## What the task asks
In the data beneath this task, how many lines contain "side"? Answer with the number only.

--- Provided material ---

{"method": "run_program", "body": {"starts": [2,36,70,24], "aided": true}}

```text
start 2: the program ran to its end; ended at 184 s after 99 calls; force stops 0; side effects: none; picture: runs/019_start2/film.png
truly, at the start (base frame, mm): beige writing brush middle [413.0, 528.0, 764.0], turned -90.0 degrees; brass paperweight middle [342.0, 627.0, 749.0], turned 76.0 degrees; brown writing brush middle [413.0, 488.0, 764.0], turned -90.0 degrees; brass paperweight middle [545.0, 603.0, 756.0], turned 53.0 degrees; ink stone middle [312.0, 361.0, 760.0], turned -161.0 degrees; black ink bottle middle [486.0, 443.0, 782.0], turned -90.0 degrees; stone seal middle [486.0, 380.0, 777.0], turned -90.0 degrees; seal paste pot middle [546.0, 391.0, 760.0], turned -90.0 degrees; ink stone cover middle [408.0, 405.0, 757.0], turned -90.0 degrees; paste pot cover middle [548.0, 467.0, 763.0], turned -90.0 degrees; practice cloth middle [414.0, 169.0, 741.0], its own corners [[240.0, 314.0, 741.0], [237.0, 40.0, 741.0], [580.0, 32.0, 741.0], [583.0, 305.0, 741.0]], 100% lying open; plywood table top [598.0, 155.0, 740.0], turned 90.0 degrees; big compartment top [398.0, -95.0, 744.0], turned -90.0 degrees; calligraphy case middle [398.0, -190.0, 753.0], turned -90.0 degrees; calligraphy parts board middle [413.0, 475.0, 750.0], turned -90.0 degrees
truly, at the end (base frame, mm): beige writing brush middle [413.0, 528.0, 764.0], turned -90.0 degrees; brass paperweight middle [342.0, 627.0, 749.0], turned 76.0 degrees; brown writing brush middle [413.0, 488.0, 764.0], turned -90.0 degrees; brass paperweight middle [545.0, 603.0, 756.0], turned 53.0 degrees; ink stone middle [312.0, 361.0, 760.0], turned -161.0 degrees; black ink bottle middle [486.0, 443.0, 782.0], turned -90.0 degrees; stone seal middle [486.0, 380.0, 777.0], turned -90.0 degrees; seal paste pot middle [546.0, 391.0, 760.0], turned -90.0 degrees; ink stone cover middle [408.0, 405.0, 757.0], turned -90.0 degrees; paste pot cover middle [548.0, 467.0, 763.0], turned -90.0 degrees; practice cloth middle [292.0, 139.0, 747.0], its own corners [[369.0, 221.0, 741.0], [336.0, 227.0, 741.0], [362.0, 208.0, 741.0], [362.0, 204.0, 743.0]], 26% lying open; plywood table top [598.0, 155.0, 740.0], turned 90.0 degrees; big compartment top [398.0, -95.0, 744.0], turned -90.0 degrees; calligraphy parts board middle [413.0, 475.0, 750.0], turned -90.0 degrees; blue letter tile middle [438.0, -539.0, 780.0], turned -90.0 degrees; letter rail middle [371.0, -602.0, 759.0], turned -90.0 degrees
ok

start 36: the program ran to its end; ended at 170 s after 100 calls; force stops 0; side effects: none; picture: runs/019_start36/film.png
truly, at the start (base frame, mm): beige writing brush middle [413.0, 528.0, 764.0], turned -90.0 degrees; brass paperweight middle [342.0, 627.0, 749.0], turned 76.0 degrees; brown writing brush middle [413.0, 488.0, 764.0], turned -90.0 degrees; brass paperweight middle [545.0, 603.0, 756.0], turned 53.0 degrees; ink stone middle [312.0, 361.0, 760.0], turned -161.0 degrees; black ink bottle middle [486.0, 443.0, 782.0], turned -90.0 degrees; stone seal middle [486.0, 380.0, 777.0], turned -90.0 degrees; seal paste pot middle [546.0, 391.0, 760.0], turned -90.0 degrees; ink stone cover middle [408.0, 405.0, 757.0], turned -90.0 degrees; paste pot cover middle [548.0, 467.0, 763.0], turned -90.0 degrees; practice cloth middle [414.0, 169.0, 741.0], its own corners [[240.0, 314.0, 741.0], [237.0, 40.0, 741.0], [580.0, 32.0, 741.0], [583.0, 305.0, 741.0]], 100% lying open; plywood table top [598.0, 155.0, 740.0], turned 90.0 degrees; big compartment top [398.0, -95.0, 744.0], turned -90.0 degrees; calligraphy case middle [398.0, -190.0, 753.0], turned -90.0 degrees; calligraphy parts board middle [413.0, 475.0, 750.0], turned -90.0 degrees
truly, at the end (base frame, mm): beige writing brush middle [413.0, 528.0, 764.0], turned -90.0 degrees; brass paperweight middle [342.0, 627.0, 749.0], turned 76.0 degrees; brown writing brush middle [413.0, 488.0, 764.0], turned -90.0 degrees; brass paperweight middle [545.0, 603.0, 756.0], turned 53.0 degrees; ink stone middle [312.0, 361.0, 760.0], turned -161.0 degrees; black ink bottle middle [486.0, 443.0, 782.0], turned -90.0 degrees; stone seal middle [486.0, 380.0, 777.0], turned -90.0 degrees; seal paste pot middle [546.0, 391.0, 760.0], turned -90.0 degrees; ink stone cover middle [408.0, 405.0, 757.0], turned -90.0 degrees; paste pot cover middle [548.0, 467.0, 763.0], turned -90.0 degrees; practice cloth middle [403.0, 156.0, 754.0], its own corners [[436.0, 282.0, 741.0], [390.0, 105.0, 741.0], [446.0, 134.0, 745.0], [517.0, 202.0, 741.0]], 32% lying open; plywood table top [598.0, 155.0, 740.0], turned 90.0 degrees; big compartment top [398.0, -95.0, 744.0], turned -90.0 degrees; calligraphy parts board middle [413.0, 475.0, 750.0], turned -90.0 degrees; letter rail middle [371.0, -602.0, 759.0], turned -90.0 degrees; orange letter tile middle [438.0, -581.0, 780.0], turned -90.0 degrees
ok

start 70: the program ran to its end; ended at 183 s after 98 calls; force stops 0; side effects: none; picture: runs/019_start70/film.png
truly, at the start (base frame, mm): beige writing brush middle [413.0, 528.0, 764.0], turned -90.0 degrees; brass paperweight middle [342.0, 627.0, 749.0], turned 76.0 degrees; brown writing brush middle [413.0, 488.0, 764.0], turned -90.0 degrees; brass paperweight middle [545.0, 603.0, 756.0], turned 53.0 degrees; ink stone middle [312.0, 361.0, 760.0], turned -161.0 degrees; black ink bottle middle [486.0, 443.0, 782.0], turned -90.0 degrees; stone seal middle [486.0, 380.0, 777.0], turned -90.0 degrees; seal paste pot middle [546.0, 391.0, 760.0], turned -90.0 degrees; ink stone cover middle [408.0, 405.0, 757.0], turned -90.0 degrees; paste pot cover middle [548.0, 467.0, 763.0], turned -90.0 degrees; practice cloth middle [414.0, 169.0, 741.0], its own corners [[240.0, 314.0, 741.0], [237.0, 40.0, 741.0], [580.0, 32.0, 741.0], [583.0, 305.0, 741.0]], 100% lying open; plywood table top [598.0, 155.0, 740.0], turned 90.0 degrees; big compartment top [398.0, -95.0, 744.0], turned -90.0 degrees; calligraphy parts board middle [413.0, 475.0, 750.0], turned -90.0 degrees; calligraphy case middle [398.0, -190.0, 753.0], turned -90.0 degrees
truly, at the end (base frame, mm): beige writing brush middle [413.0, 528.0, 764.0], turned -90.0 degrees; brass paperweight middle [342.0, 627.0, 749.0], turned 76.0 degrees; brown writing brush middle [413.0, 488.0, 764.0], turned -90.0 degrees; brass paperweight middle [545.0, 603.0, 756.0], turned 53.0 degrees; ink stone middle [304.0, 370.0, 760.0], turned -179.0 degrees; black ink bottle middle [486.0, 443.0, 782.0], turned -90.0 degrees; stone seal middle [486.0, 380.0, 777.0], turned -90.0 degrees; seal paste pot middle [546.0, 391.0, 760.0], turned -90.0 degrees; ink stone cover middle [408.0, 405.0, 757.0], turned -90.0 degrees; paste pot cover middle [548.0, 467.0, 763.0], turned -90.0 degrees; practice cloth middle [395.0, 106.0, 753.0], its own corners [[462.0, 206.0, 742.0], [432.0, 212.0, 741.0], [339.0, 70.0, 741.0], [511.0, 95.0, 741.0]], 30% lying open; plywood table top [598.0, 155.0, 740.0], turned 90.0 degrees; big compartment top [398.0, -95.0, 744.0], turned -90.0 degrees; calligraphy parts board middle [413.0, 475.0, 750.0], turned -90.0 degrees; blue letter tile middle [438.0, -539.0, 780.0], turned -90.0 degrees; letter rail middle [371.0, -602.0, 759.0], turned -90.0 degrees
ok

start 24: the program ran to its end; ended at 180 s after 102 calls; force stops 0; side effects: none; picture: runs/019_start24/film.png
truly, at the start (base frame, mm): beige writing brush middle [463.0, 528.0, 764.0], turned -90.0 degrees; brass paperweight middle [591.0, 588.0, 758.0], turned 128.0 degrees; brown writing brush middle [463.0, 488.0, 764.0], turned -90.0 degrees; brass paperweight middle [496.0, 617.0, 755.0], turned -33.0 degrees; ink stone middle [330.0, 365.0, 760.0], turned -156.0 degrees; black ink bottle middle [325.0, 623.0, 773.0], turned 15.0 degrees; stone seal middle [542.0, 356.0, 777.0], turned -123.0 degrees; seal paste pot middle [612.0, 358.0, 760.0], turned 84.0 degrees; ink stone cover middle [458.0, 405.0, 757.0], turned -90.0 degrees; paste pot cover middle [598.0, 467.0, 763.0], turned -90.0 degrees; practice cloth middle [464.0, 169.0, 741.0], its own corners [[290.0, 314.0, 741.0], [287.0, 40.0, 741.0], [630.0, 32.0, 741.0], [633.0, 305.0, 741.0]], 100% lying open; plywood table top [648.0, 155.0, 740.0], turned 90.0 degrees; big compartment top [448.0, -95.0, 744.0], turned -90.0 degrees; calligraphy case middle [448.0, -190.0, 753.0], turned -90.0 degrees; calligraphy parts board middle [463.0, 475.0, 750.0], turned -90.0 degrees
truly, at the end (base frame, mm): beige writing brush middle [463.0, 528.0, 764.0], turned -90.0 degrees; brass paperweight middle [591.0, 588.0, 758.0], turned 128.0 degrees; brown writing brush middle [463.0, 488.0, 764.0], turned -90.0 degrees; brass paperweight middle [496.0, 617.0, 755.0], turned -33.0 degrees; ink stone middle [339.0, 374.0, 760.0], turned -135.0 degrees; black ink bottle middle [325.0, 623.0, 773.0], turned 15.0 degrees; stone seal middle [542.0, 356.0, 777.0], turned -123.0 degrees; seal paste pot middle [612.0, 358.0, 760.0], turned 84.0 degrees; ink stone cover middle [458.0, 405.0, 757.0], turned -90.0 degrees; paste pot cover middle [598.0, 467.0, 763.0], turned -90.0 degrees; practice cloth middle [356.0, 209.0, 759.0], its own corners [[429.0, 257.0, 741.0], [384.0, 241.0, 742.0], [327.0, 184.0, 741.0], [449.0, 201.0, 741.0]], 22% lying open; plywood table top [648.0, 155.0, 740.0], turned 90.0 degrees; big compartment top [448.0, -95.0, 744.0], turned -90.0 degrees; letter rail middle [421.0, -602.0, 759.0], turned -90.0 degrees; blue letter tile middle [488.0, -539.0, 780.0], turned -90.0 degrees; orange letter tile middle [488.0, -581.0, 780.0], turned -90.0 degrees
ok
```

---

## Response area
4